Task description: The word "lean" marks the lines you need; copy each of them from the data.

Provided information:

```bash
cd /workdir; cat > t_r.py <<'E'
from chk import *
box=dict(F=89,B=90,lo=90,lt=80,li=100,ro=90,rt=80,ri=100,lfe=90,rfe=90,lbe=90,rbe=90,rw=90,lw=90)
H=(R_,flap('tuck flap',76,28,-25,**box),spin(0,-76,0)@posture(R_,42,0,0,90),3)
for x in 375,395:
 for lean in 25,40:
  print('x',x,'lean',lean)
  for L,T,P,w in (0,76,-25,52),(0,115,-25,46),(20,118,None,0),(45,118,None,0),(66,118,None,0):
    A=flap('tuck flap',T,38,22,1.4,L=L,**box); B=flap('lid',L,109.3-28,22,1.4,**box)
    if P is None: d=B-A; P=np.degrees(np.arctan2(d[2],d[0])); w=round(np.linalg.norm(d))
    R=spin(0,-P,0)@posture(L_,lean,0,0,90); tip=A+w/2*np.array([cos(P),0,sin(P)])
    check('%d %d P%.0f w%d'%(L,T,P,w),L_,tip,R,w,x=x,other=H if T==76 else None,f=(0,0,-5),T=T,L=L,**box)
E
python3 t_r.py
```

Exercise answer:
 for lean in 25,40:
  print('x',x,'lean',lean)
    R=spin(0,-P,0)@posture(L_,lean,0,0,90); tip=A+w/2*np.array([cos(P),0,sin(P)])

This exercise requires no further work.